Ultimamente, de vez em quando Clara pega uma caneta e papel para fazer operações de adição, lúdica e espontaneamente. Seu colégio conseguiu a raridade de fazer uma criança de 6 anos gostar de matemática – e/ou ela herdou tal gosto de mim Seja como for, tenho orgulho desse comportamento.
Na penúltima semana houve um dia em que, por causa do trabalho, Silvia ficou sem tempo de aprontar as meninas para irem ao colégio e, pela primeira vez, Clara o fez sozinha. No dia seguinte, depois de dar o uniforme da irmã de 11 anos – o que achei fantástico –, Clara estava para se vestir sozinha novamente quando Silvia chegou ao quarto e o fez por ela. Esse episódio poderia ficar sem ser notado entre a miríade do cotidiano, mas me deixou inconformado e, horas depois, enviei uma mensagem pelo WhatsApp pedindo para Silvia permitir, estimular a independência de Clara. Depois lembrei das milhares de vezes que meu pai disse algo semelhante à minha mãe a meu respeito: a curto prazo, o que ele falava pareceu cair no vazio mas, em décadas, seus conselhos penetraram profundamente em mim, embora eu ache que esta não goste muito do resultado Espero ter o mesmo sucesso com Clara. Meu empenho em desenvolver sua independência sendo eu mesmo física e economicamente dependente faz me sentir numa situação paradoxal.

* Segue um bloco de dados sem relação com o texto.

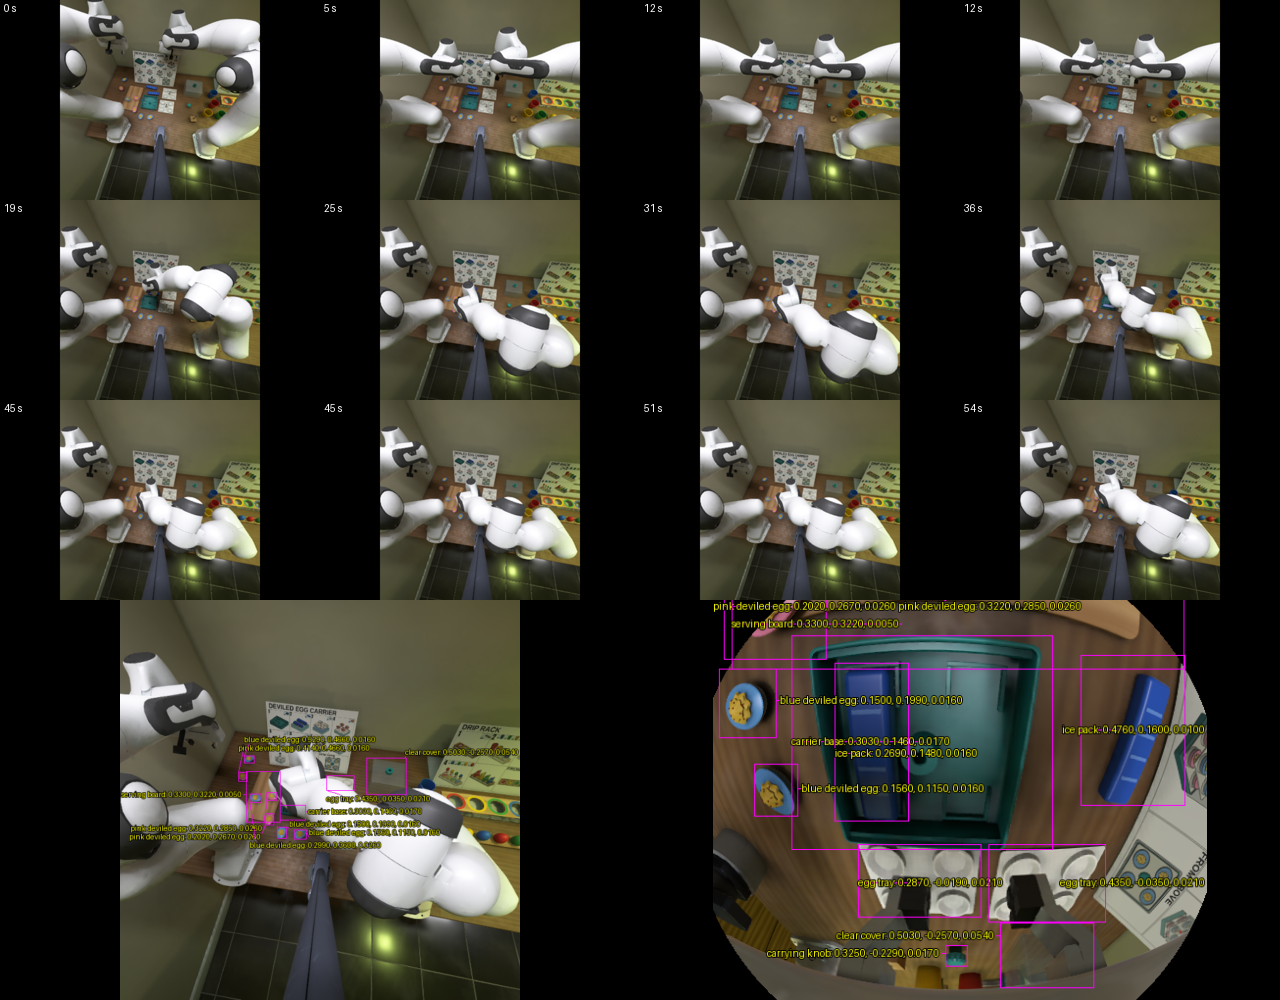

Na última quinta à tarde, fui a uma aula aberta de educação física na escola de Clara comemorativa ao Dia dos Pais. Como sempre, minha presença a tornou a criança mais alegre da ocasião, eufórica e exibida. Vi Silvia dizer, com ciúme, a outra mãe que Clara não fica assim nos eventos do Dia das Mães e outras ocasiões em que não vou lá. Pensei que Silvia estivesse brincando, pois Clara é bem mais ligada a esta, mas depois reafirmou o que disse. Talvez seja por ser raro eu ir lá ou porque Clara tenha muito orgulho de mim – mas não tenho boa explicação para essa diferença.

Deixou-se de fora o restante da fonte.